Хеллиер взглянул на него.
— Сомневаюсь, доктор. — Он заморгал, не выдержав пристального взора Уоррена, и опустил голову. — А может, и понимаете. Вероятно, вы часто сталкиваетесь с подобными ситуациями…
Уоррен миролюбиво сказал:
— С молодым поколением всегда трудно найти общий язык. Даже когда они еще под стол пешком ходят. По-видимому, у них свой склад мышления, свои идеалы.
Хеллиер вздохнул.
— Но я должен был хотя бы попытаться. — Он крепко сцепил пальцы рук. — Люди моего круга считают, что безотцовщина, юношеская преступность — удел неимущих классов. Господи!
Уоррен потеплел:
— Я вам дам что-нибудь, чтобы вы хорошо спали ночью.

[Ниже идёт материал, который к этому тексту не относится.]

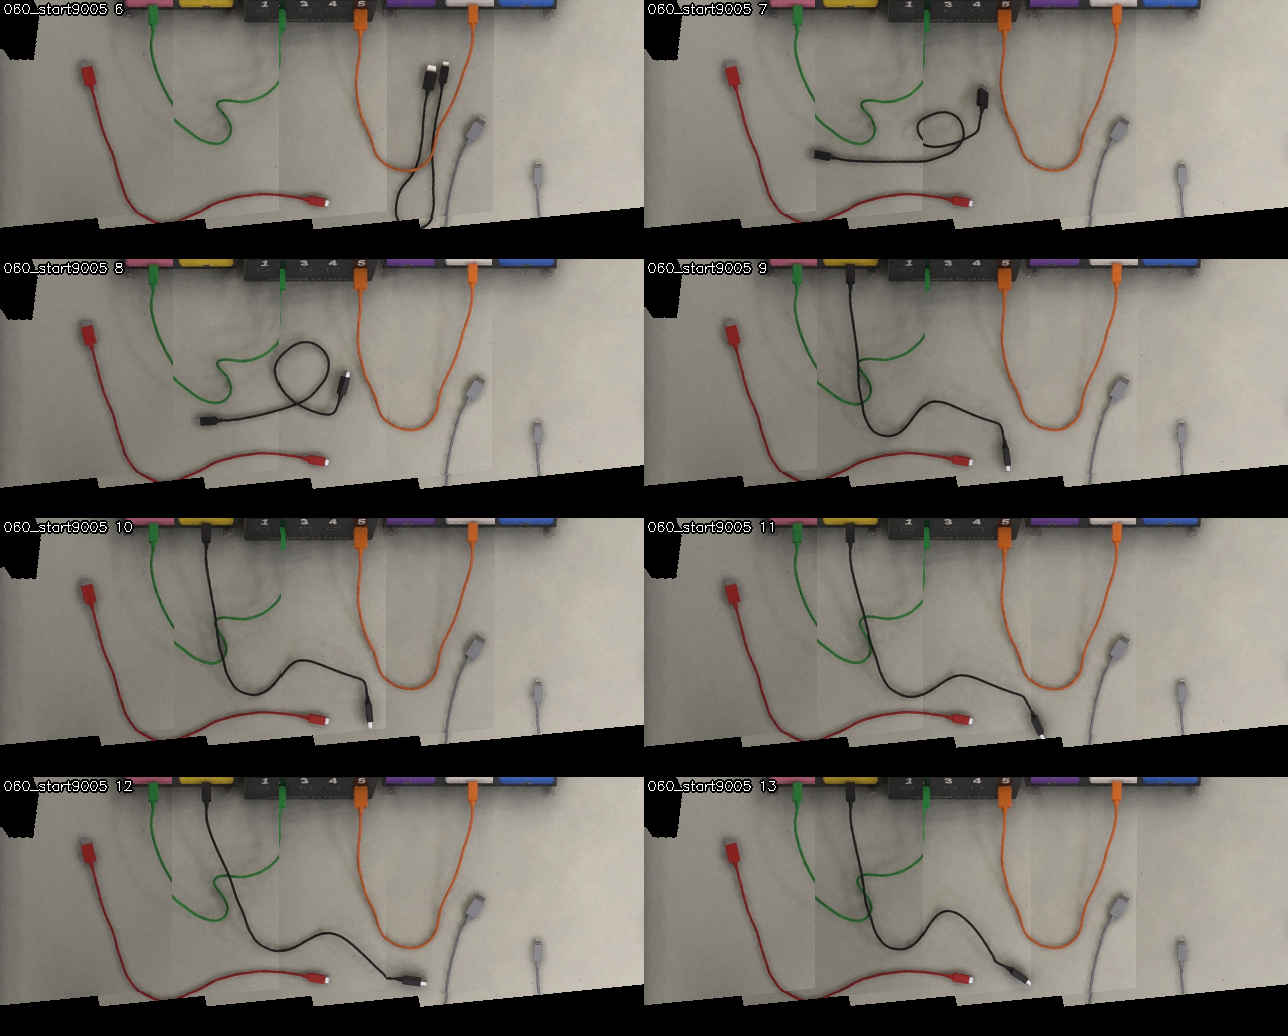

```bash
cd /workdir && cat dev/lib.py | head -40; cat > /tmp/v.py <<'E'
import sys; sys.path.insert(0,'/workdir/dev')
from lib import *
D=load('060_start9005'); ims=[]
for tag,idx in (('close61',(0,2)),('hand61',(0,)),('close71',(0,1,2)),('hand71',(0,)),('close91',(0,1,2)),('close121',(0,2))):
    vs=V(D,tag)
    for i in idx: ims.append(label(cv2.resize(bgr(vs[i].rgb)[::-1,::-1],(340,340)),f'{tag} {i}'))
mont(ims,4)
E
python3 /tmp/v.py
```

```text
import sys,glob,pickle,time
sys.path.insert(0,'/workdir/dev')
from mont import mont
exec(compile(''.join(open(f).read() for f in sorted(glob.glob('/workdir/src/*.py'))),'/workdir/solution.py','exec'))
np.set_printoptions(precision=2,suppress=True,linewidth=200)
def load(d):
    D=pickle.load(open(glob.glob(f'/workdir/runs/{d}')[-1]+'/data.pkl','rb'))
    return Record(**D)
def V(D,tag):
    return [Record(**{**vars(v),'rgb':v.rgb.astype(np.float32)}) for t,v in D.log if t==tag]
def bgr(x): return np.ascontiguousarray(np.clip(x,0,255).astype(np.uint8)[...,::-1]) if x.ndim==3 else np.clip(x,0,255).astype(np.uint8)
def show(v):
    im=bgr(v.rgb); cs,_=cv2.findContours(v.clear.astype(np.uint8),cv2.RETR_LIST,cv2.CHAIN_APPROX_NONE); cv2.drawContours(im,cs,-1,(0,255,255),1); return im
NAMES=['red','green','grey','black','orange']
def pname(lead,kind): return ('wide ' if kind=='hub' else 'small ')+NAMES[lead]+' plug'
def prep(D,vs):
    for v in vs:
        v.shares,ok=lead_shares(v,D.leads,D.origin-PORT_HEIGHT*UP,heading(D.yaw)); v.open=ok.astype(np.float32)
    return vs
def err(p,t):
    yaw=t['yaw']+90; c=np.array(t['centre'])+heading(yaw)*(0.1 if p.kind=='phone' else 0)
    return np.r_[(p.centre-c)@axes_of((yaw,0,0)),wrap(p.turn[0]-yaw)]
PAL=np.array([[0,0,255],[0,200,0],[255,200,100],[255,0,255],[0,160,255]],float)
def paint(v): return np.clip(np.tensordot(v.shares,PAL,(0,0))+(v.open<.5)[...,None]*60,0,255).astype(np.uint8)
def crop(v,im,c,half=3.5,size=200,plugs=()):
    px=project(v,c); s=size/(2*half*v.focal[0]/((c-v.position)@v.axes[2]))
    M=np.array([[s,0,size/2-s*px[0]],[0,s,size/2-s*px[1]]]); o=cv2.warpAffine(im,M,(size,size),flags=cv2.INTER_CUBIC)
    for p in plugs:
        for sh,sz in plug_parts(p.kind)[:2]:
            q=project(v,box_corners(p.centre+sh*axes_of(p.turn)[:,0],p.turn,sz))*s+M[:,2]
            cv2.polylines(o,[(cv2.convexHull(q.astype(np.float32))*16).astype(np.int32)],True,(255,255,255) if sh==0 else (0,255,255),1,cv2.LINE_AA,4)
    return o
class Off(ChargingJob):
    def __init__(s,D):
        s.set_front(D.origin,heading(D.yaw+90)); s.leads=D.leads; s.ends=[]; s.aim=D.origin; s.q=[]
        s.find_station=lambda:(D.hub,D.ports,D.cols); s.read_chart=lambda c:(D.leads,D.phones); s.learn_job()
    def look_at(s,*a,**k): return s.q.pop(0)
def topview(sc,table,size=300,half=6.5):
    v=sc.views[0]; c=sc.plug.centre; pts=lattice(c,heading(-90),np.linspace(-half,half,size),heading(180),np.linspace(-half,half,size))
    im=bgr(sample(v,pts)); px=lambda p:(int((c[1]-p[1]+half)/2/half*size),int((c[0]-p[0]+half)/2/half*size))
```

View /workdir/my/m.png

Хеллиер сделал отрицательный жест рукой.
— Нет, спасибо, доктор. Я приму что-нибудь покрепче. — Он поднял голову. — Скажите мне, когда это началось? Как она?.. Как она могла?..
Уоррен пожал плечами.
— Она мне об этом особенно не рассказывала. Думаю, что ее случай был достаточно типичен. Для начала — марихуана, ради бравады или забавы; потом более сильные наркотики и наконец героин и сильнодействующий амфетамин. Обычно все начинается с какой-нибудь сомнительной компании.